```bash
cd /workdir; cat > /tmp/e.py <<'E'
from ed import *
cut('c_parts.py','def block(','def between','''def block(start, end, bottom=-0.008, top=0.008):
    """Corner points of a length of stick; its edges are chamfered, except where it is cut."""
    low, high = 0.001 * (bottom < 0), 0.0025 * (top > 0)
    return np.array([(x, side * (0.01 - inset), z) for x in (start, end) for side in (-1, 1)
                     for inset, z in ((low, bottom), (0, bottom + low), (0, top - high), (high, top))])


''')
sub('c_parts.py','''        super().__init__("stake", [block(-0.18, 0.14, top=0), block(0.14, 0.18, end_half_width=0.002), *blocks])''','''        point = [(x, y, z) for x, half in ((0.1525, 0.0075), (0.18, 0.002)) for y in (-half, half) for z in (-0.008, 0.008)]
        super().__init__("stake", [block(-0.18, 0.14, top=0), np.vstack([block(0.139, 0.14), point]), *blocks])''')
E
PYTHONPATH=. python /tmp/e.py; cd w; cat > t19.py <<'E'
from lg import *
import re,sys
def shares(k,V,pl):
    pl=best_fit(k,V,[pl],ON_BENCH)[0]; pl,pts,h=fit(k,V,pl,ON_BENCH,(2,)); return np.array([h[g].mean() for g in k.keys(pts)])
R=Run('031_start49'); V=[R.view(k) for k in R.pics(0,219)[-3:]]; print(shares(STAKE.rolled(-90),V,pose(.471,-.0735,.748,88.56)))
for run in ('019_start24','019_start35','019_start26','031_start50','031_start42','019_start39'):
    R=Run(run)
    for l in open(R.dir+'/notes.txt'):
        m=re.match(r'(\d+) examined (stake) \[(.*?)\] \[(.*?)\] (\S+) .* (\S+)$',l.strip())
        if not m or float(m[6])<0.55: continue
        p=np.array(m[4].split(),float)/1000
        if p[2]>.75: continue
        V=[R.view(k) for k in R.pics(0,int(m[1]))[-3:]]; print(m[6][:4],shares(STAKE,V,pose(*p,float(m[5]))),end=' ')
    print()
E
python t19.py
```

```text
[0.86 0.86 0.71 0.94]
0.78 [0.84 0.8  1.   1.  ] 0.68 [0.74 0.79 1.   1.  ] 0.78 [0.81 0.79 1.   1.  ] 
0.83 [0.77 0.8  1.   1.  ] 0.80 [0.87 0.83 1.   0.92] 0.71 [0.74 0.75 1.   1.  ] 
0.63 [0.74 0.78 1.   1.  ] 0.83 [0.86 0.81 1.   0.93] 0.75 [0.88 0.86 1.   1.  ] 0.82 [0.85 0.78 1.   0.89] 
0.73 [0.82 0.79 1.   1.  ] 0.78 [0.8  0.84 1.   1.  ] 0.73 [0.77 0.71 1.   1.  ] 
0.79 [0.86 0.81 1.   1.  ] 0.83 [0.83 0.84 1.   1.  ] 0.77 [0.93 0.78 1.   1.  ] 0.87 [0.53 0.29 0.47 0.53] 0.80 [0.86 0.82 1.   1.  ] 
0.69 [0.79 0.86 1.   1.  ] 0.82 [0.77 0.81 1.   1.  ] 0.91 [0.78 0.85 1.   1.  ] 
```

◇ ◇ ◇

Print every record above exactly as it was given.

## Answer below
```bash
cd /workdir; cat > /tmp/e.py <<'E'
from ed import *
cut('c_parts.py','def block(','def between','''def block(start, end, bottom=-0.008, top=0.008):
    """Corner points of a length of stick; its edges are chamfered, except where it is cut."""
    low, high = 0.001 * (bottom < 0), 0.0025 * (top > 0)
    return np.array([(x, side * (0.01 - inset), z) for x in (start, end) for side in (-1, 1)
                     for inset, z in ((low, bottom), (0, bottom + low), (0, top - high), (high, top))])


''')
sub('c_parts.py','''        super().__init__("stake", [block(-0.18, 0.14, top=0), block(0.14, 0.18, end_half_width=0.002), *blocks])''','''        point = [(x, y, z) for x, half in ((0.1525, 0.0075), (0.18, 0.002)) for y in (-half, half) for z in (-0.008, 0.008)]
        super().__init__("stake", [block(-0.18, 0.14, top=0), np.vstack([block(0.139, 0.14), point]), *blocks])''')
E
PYTHONPATH=. python /tmp/e.py; cd w; cat > t19.py <<'E'
from lg import *
import re,sys
def shares(k,V,pl):
    pl=best_fit(k,V,[pl],ON_BENCH)[0]; pl,pts,h=fit(k,V,pl,ON_BENCH,(2,)); return np.array([h[g].mean() for g in k.keys(pts)])
R=Run('031_start49'); V=[R.view(k) for k in R.pics(0,219)[-3:]]; print(shares(STAKE.rolled(-90),V,pose(.471,-.0735,.748,88.56)))
for run in ('019_start24','019_start35','019_start26','031_start50','031_start42','019_start39'):
    R=Run(run)
    for l in open(R.dir+'/notes.txt'):
        m=re.match(r'(\d+) examined (stake) \[(.*?)\] \[(.*?)\] (\S+) .* (\S+)$',l.strip())
        if not m or float(m[6])<0.55: continue
        p=np.array(m[4].split(),float)/1000
        if p[2]>.75: continue
        V=[R.view(k) for k in R.pics(0,int(m[1]))[-3:]]; print(m[6][:4],shares(STAKE,V,pose(*p,float(m[5]))),end=' ')
    print()
E
python t19.py
```

```text
[0.86 0.86 0.71 0.94]
0.78 [0.84 0.8  1.   1.  ] 0.68 [0.74 0.79 1.   1.  ] 0.78 [0.81 0.79 1.   1.  ] 
0.83 [0.77 0.8  1.   1.  ] 0.80 [0.87 0.83 1.   0.92] 0.71 [0.74 0.75 1.   1.  ] 
0.63 [0.74 0.78 1.   1.  ] 0.83 [0.86 0.81 1.   0.93] 0.75 [0.88 0.86 1.   1.  ] 0.82 [0.85 0.78 1.   0.89] 
0.73 [0.82 0.79 1.   1.  ] 0.78 [0.8  0.84 1.   1.  ] 0.73 [0.77 0.71 1.   1.  ] 
0.79 [0.86 0.81 1.   1.  ] 0.83 [0.83 0.84 1.   1.  ] 0.77 [0.93 0.78 1.   1.  ] 0.87 [0.53 0.29 0.47 0.53] 0.80 [0.86 0.82 1.   1.  ] 
0.69 [0.79 0.86 1.   1.  ] 0.82 [0.77 0.81 1.   1.  ] 0.91 [0.78 0.85 1.   1.  ] 
```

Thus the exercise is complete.